Insecure coworkers are a drag, they make carrying out your own work more difficult and their negativity can be contagious if you’re not careful.
The keys to navigating coworkers who are insecure are being able to spot the telltale signs they’re feeling insecure, and not getting involved in their drama!
If you think you have a coworker who is insecure, here are 16 signs of insecure coworkers to look out for and how to handle them:
16 Signs of Insecure Coworkers
1. They’re Always Asking for Reassurance Before Making a Decision
One of the most obvious signs that someone is insecure is that they are always looking to others for reassurance.
This is especially true of coworkers who are not able to make decisions by themselves and always ask other coworkers to help them out.

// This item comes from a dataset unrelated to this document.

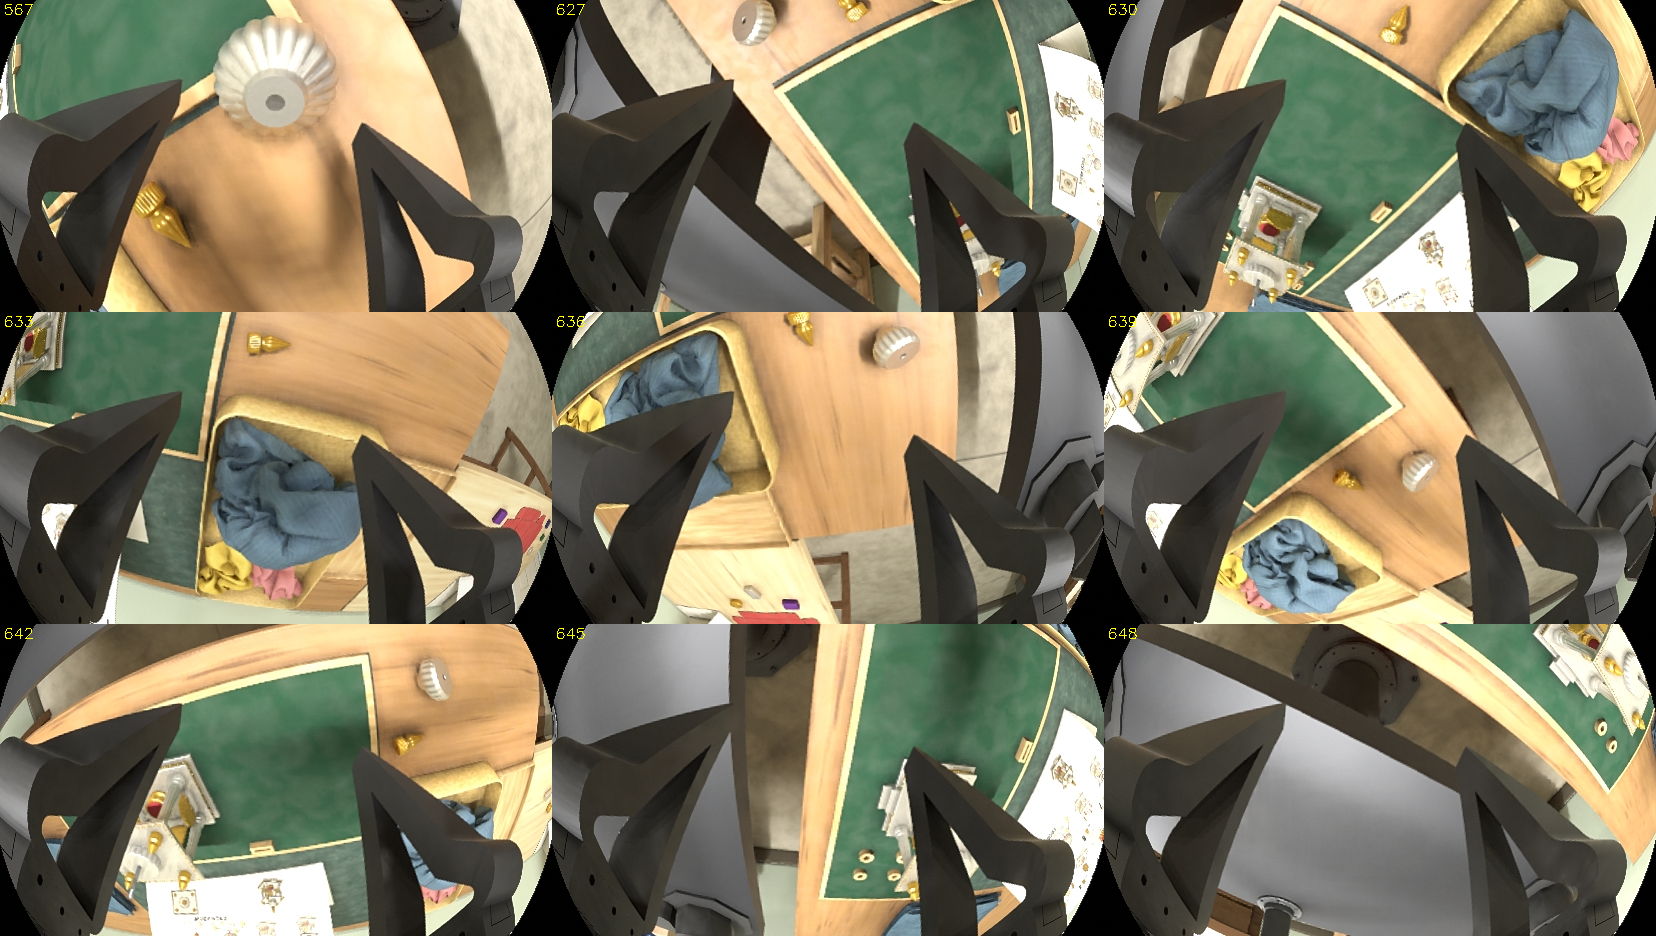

They do this because they don’t believe in their own judgment and also want someone else to blame if something goes wrong.
Helping a coworker is fine, putting yourself on the line to take the blame is not – be wary of this behavior!
Related – Tips for casually asking a coworker you like out for coffee!
2. They Are Overly Critical of Themselves and Their Work
Insecure people are usually very hard on themselves.
This manifests in the workplace as a coworker who is always pointing out their own mistakes and being overly critical of their work.
They might also try to mask this behavior by being critical of others’ work as well, and negative in general.
It’s best if you don’t agree or disagree with them as they can twist your answers to suit the situation, I always just ignore negative or critical comments.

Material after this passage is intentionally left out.